Plus when traveling most people will only have to deal with me for maybe 5-10 minutes whereas my full half hour trip to class is full of people and noises that disrupt my music listening if my volume isn't loud enough.
This doesn't make it right.

They also have the option of moving away (and if it's too crowded to move away there's usually plenty of noise to block out my music anyways). You don't have to go far to stop hearing headphone music, but I can't exactly move away from all noises.
This a terrible argument. Other people shouldn't have to move because you are doing something irritating. You might as well say "I can go on the bus smelling like shit because other people can always move"
 
Smelling like shit is a hell of a lot more bothersome than some music, and there are plenty of homeless people who smell like shit on the subway, who I move away from to avoid, and it's not like the move is all that troublesome.

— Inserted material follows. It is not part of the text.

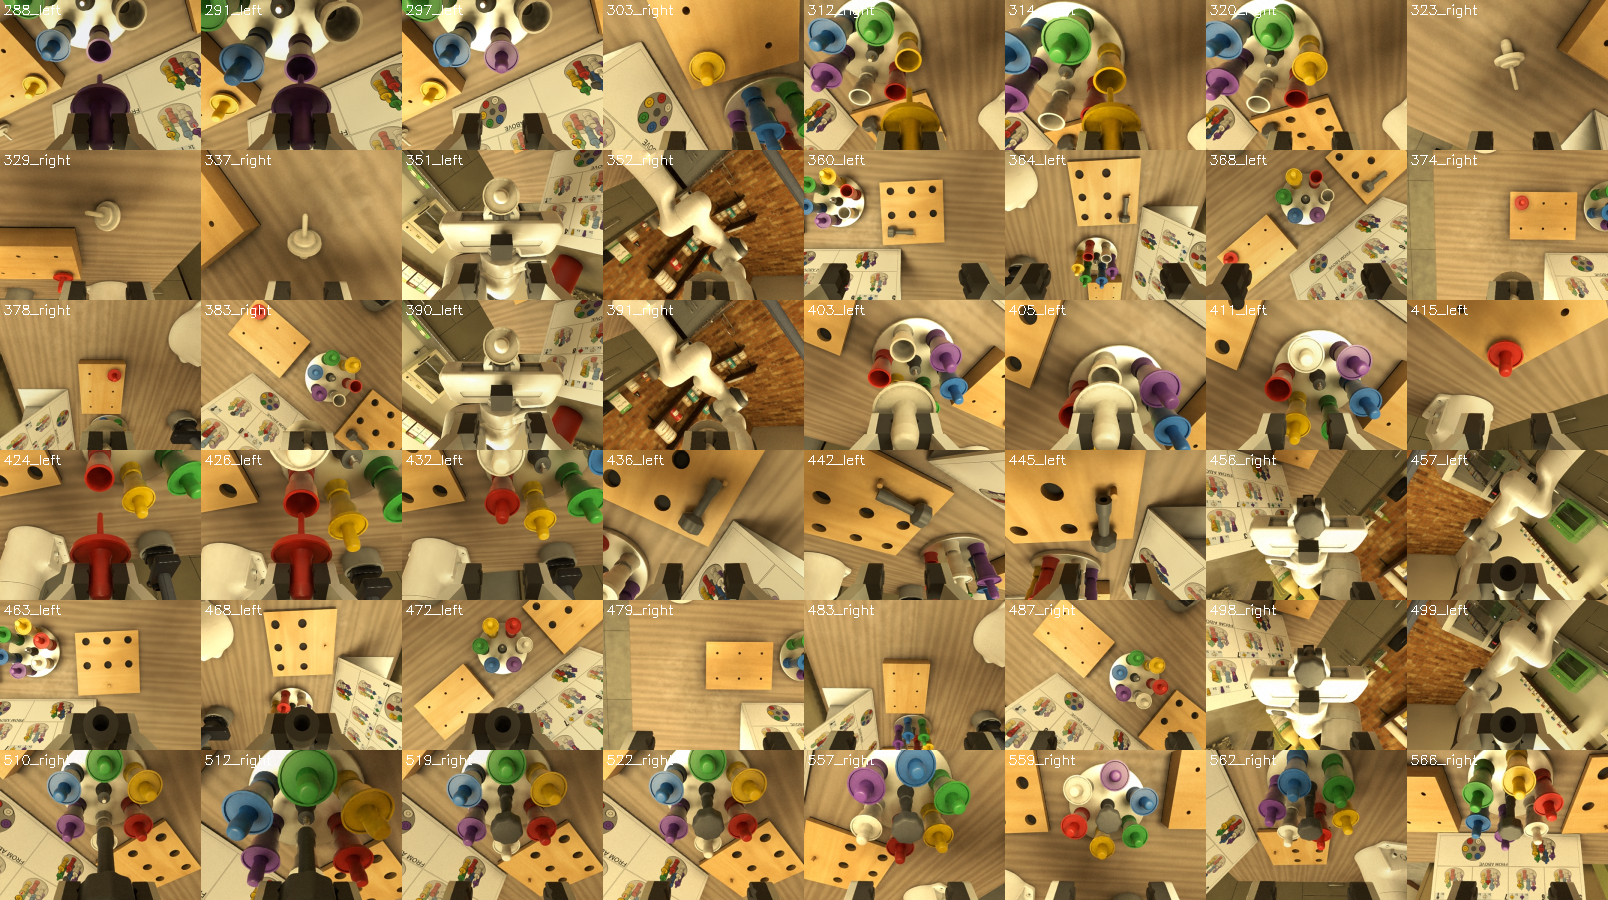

Loud headphones are rarely ever that loud or bothersome to the people around you. True you are being rude by blasting them loud, but anyone who is annoyed by it is probably more annoyed at the fact you're being rude than the actual music is annoying them.
 
Loud headphones are rarely ever that loud or bothersome to the people around you. True you are being rude by blasting them loud, but anyone who is annoyed by it is probably more annoyed at the fact you're being rude than the actual music is annoying them.

I'm not so sure, depends on the loudness. And how easily annoyed people are. But its more the music in my opinion. The only time I've been told to turn down music was when I was listening to Metal. Whenever I was listening to Old School Rap or Classic Rock (even louder than I listen to Metal) noone said anything.
 
He definitely could of handled it better. But think of the situation in reverse, if you're harassing someone and they're telling you to fuck off, does that give you the right to keep following them and harassing them just because they didn't politely ask you to go away?

Great post. Thanks.
 
i'm with her. the guy was harassing you and stalking you. and it sounds like the cops figure that out too. otherwise they would have arrested you on the spot
~gR~

yeah i agree with you

On the other hand, I still think Challenge went to far for what the situation required.I can totally imagine the stranger: he originally wanted the music turned down, which is reasonable. Then Challenge went ahead and said " fuck off" etc( which any lawyer should no is not a good way of handling a situation.)
This provoked the stranger to just have a bit of "fun", which would just have been following him around ,to make him uneasy.Im sure thats all he meant to do, which isn't to bad, seeing that challenge mouthed him off and was being a bigger dick then necessary.

So you were both in the wrong. You didnt need to say "fuck off", and he also didn't need to follow you around and harass you.You both could have handled it alot better. You both asked for it i would say

Well thats my take
 
He definitely could of handled it better. But think of the situation in reverse, if you're harassing someone and they're telling you to fuck off, does that give you the right to keep following them and harassing them just because they didn't politely ask you to go away?

Exactly what my last post was getting at.